SA is set to turn on digital television next April; however, the Department of Communications is silent on several vital aspects that must be wrapped up as the year-end break rapidly approaches.
Digital television was one of former communications minister Roy Padayachie's priorities during his short tenure. However, several key dates have been pushed out, and SA is now set to launch digital broadcasting in September, and not in April as initially intended.
Until key issues such as standards and set-top box controls are sorted out, manufacturers cannot make set-top boxes. The decoders are vital for about 10 million households to continue receiving signal when the country turns off the old analogue broadcast at the end of 2013.
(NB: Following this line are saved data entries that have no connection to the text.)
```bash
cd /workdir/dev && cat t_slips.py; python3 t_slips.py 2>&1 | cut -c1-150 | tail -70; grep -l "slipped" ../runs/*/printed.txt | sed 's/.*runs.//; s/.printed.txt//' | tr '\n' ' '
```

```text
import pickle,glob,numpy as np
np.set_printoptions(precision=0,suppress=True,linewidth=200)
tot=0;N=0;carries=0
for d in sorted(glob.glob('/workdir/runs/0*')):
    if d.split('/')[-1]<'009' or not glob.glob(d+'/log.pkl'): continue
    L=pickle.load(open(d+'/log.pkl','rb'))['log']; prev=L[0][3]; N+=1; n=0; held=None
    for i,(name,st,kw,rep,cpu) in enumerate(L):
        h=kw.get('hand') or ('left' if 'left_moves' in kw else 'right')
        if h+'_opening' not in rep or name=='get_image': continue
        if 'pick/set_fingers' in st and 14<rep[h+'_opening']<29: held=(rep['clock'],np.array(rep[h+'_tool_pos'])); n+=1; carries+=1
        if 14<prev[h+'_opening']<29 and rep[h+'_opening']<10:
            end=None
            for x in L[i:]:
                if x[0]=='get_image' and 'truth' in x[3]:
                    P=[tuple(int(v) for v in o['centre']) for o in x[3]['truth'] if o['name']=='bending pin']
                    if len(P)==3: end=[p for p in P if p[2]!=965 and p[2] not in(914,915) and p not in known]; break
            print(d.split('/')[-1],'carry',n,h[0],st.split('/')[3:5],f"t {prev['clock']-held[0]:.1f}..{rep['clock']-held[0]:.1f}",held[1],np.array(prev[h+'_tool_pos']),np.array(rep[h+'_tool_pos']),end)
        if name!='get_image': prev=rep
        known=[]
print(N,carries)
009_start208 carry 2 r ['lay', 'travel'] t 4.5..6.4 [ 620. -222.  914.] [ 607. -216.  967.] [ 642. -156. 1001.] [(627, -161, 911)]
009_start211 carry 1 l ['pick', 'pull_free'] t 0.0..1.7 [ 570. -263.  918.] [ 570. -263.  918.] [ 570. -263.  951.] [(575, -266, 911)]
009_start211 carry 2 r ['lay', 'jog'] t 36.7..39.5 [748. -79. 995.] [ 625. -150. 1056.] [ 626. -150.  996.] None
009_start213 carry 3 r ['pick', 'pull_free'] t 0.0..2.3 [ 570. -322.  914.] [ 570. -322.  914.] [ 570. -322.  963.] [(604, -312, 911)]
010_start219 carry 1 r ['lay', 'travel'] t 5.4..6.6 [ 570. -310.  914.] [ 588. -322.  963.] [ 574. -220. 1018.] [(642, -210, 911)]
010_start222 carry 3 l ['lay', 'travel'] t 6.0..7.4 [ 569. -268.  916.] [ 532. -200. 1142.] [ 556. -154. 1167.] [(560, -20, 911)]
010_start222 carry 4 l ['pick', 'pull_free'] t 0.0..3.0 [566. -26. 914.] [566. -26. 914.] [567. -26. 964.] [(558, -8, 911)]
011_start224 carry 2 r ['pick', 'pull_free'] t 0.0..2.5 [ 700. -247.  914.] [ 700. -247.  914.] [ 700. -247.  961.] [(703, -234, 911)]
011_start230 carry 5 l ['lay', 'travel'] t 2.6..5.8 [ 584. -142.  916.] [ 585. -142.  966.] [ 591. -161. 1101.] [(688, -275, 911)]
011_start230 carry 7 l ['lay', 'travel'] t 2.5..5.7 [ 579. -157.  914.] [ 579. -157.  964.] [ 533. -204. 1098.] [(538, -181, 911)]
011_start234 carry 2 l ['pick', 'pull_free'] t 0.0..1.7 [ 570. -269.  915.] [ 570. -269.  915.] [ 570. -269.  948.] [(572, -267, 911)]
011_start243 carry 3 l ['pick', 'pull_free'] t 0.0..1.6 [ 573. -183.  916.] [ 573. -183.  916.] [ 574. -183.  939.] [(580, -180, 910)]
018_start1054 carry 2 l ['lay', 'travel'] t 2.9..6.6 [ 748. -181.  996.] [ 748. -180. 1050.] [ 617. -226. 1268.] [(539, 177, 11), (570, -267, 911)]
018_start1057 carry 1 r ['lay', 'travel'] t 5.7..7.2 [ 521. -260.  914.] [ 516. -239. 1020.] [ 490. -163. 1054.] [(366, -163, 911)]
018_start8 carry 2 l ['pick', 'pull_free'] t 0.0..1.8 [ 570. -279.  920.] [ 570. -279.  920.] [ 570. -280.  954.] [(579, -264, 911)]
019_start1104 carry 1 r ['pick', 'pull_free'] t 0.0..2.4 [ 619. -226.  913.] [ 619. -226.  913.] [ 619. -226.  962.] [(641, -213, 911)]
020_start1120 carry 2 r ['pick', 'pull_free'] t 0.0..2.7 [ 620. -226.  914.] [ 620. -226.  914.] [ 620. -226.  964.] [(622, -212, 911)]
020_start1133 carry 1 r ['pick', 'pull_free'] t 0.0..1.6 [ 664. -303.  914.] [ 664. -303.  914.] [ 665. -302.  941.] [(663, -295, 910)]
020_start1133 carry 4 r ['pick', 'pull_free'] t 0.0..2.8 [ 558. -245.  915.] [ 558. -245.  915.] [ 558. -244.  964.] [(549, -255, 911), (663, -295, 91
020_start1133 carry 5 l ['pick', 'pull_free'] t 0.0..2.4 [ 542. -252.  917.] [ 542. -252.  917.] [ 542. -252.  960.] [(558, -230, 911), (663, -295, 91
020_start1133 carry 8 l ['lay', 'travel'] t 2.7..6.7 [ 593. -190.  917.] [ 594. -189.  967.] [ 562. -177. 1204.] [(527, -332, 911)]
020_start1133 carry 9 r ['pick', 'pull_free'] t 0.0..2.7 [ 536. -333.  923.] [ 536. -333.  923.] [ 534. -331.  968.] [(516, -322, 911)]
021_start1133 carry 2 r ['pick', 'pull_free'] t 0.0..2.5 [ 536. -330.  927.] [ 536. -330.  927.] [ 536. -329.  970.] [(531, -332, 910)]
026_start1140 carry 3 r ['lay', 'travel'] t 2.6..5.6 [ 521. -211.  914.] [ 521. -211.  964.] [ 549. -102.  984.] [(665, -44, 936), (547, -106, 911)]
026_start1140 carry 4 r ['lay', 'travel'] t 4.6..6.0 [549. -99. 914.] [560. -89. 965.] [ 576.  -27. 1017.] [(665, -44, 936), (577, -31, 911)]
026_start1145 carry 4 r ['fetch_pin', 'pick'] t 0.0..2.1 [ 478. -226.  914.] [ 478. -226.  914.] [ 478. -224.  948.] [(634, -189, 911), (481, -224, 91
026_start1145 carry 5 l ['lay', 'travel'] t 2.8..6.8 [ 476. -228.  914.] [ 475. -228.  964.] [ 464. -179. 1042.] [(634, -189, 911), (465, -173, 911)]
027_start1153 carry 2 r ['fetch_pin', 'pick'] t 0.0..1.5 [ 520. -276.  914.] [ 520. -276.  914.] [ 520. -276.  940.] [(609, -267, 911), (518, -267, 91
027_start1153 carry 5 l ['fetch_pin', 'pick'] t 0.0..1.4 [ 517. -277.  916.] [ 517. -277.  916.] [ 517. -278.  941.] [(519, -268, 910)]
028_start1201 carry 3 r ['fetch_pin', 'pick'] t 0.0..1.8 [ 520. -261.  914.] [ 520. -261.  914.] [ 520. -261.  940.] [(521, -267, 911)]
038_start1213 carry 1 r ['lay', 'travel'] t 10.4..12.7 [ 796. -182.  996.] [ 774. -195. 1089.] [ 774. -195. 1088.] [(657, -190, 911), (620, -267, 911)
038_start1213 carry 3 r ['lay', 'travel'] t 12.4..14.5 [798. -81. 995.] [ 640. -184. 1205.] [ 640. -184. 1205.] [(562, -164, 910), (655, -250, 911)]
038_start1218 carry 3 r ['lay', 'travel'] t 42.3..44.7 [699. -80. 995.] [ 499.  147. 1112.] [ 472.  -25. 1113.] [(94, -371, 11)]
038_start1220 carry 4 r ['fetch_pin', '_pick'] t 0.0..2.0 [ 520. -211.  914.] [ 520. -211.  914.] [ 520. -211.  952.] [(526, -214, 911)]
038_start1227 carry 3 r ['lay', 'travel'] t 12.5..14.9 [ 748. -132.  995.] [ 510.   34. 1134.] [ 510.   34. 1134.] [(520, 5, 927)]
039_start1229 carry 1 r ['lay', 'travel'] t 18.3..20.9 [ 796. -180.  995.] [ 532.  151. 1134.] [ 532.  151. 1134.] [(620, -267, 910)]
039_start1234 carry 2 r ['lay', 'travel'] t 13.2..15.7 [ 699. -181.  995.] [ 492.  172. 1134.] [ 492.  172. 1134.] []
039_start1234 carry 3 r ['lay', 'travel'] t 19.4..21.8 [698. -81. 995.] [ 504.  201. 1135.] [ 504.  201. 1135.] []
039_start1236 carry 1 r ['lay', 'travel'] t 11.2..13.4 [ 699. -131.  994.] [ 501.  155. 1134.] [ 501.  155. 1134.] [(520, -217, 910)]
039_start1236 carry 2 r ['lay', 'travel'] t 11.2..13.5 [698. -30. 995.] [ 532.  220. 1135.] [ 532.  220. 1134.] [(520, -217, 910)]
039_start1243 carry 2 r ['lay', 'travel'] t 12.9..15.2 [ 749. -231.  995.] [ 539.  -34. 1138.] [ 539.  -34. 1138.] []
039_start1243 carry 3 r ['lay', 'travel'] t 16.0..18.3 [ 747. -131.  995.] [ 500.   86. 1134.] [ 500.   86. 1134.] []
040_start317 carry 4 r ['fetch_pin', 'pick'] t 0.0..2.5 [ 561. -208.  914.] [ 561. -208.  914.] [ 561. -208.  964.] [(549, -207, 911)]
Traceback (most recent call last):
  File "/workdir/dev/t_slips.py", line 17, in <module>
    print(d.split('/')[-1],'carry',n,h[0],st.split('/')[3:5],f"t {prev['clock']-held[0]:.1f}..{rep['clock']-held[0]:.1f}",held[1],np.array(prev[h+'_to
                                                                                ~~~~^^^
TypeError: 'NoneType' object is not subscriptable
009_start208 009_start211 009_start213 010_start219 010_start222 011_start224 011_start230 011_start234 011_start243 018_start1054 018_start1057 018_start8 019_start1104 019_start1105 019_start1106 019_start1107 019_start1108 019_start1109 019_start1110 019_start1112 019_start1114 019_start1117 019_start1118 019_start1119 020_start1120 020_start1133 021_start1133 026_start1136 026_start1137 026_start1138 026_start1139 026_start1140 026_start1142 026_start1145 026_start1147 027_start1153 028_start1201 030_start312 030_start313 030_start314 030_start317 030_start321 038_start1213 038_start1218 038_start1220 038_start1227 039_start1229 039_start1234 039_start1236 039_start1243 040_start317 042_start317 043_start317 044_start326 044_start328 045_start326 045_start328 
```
Altech UEC MD Rodger Warren explains that it will take nine months from when outstanding issues are sorted out to get decoders onto retailers' shelves. He says the most important aspect is the standard, which has yet to be released.
Warren says the standard was set to be issued in September, but this date was moved to October, then November, and is now only likely to happen next month. However, UEC will close down for the traditional break from mid-December.
Clouding the standards issue is the ongoing debate about set-top box controls. The encryption tool, intended to stop local boxes from being illicitly shipped across SA's borders, was meant to be dealt with by broadcasters.
In September, the communications department weighed in and said it wanted to handle the issue, arguing that leaving controls up to incumbent broadcasters could cut new entrants out of the picture. This issue has yet to be resolved and is holding up the promulgation of standards, explains Warren.
Warren says there has been much work in the background, but manufacturers are not being kept in the loop and there is no active engagement with the industry. Digital migration was meant to act as a catalyst to spur on SA's flagging manufacturing sector and aid emerging companies.
Manufacturers need finality within the next few weeks, otherwise meeting the September turn on date will be challenging, notes Warren. He says digital migration has gone “very quiet”.
Altech will be as ready as it can be, given the lack of final specifications, adds Warren.
Lagging behind
SA also does not have digital television regulations, after the Independent Communications Authority of SA (ICASA) repealed the previous stipulations last month. The regulations have been replaced with a draft document, which was open to public comment until 10 November.
The authority explained that SA's decision to migrate using DVB-T2, and not its forerunner, means that spectrum will be more efficiently used and it is necessary to “assess the implications of this increase on the allocation of capacity”.
Spokesman Paseka Maleka says ICASA is reviewing the written submissions and will hold public hearings in early December. “However, we cannot say for sure when the regulations will be finalised, because we are awaiting the finalisation of the broadcasting digital migration policy by the Department of Communications.”
The authority's target is the end of the year and there is still time to meet the April deadline, adds Maleka.
Yet, according to Treasury's mid-term estimates of national expenditure, none of SA's population had been covered with the DVB-T2 signal by the end of September.
After Padayachie announced in January that SA would migrate using DVB-T2, Sentech has needed to refit its transmitters. The target is 80% population coverage by the end of March next year, just before the “soft” launch.
Spokesperson Nthabeleng Mokitimi says the state signal provider had covered 60% of the population with DVB-T, which was endorsed by Cabinet in 2006, before the more efficient DVB-T2 was decided upon.
Mokitimi says these sites are being converted to DVB-T2 and this process will be wrapped up by the end of next March “to provide a fully operational DTT network in support of the official launch in the country”.
A trial network is running, covering a third of SA's population, in Johannesburg, Durban and Pretoria. “Sentech is on track to ensure that affected broadcasters migrate from analogue to digital television within the government set timelines,” notes Mokitimi.
Sentech has already spent R500 million on gearing up, and will spend another R900 million, says Mokitimi.
ITWeb has unsuccessfully attempted to gain clarity on the issue from the communications department for more than a week.